При этом, разумеется, в рамках партизанской социологии по возможности необходимо проводить и альтернативные репрезентативные обследования, задавая такие вопросы, которые «обычными социологами» не задаются. Примером в этом является тот же Фонд борьбы с коррупцией, ныне не только не могущий заниматься опросами по разрешению, но вообще официально объявленный экстремистской организацией. Так, в последнем проведенном им обследовании со взвешенной выборкой содержится вопрос: «Представьте себе, что в российском бюджете образовались лишние доходы. На что Вы считаете правильным скорее их потратить?» Когда респонденту задается такой творческий вопрос с предоставлением вариантов ответов «на здравоохранение», «на пенсии», «на дороги», «на образование» и т. д., то даже предположительно милитаризованное российское общество оказывается не таким уж милитаризованным. Согласно Леониду Волкову, лишь менее 7% выбрали вариант «на военные расходы, на борьбу с НАТО».
Наконец, партизанская социология должна бороться с ложной интерпретацией социальной информации, у которой могут быть разные механизмы. Один механизм широко известен на уровне обывательско-интеллигентском, связанном с поведением так называемых «всепропальщиков». Не только через анализ опросных данных, но и через серии интервью, включенное наблюдение и дискурсивный анализ можно получать и распространять знания о том, что такое поведение обусловлено обычной когнитивной экономией, нежеланием прилагать дополнительные усилия не только по части действий, но и по части осмысления реальности.

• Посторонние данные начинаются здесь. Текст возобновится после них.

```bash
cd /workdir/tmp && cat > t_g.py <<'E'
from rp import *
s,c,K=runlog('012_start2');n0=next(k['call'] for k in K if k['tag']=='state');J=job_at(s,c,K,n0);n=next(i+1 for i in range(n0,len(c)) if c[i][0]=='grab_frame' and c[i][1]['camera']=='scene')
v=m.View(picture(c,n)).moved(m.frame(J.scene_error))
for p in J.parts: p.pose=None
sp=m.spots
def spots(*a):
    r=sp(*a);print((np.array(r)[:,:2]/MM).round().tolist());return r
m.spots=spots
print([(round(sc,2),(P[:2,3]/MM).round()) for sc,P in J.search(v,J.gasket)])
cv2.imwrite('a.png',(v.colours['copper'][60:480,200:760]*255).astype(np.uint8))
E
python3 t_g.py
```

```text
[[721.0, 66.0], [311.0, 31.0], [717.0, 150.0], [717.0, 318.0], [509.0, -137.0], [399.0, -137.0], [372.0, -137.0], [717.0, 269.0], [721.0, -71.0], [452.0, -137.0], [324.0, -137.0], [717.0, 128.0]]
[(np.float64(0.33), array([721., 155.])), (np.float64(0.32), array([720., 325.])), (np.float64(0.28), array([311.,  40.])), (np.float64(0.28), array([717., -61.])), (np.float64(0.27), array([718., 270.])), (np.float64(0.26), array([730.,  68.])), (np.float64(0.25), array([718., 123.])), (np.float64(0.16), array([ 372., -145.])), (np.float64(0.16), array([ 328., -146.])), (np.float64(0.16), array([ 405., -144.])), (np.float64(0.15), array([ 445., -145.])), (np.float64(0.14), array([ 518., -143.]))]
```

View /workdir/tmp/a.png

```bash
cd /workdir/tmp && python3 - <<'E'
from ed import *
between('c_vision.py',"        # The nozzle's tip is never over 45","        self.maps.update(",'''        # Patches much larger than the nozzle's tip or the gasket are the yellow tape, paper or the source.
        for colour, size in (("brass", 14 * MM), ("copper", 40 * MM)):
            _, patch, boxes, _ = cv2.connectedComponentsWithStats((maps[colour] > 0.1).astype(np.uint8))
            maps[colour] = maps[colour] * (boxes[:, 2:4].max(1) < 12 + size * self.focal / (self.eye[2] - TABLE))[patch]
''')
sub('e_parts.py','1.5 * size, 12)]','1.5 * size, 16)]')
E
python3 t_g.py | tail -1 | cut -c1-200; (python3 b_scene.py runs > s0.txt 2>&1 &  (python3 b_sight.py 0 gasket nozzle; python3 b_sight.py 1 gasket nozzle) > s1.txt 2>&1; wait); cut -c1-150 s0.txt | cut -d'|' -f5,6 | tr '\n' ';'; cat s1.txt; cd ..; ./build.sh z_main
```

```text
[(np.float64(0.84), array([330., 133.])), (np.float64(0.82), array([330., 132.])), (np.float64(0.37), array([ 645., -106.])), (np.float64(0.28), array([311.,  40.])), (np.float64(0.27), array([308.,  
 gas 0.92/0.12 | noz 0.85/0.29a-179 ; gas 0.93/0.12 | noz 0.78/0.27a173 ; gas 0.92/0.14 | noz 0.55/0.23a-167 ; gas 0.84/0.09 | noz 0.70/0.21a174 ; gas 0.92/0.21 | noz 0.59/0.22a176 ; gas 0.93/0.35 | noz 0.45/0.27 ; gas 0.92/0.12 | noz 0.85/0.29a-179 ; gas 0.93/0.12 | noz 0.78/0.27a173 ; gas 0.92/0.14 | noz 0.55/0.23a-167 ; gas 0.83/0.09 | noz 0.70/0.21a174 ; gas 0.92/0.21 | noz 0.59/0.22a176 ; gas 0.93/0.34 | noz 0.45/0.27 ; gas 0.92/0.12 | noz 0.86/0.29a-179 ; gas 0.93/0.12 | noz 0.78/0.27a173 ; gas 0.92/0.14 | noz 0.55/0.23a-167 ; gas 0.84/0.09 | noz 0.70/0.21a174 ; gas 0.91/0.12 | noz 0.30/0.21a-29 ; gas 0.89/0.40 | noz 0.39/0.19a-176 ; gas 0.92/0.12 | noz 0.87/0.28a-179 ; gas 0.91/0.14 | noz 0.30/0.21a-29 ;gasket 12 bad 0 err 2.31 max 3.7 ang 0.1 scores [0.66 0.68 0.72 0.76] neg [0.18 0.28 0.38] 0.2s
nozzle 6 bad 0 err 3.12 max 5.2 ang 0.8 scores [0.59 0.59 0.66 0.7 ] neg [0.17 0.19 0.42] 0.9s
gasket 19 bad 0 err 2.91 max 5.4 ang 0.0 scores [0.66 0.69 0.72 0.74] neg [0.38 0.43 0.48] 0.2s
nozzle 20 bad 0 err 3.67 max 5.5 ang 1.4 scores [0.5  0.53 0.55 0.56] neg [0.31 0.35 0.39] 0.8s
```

Другой механизм ложной интерпретации работает на уровне специализированного знания, когда аналитиками чрезмерно акцентируется поведение тех, кто принимает решения, то есть делается сознательный перекос в сторону значения элит, а ненаучные оценки общественного мнения работают на усиление такого перекоса. Партизанский ответ на это — выявление мафиозных культурных ценностей путинской элиты и опоры этой элиты на манипуляции как самим общественным мнением, так и его пропагандистским представлением.
Основная задача партизанской социологии — преодоление военной цензуры в интересах самой науки. Благодаря такому преодолению станет возможным решение ее другой задачи — проверки гипотезы о том, что в России сегодня происходит принципиальный раскол не между разными частями общества, такими как аудитории телевизора и интернета или старшим и младшим поколениями, а между гражданским обществом и мафиозной группировкой, захватившей власть в стране.
В свою очередь, без научной поддержки борьбы гражданского общества против мафиозного «недостойного правления» трудно представить позитивный исход разворачивающейся на наших глазах, общей для всего постимперского восточно-европейского пространства гражданской войны. Но это тема отдельного обсуждения.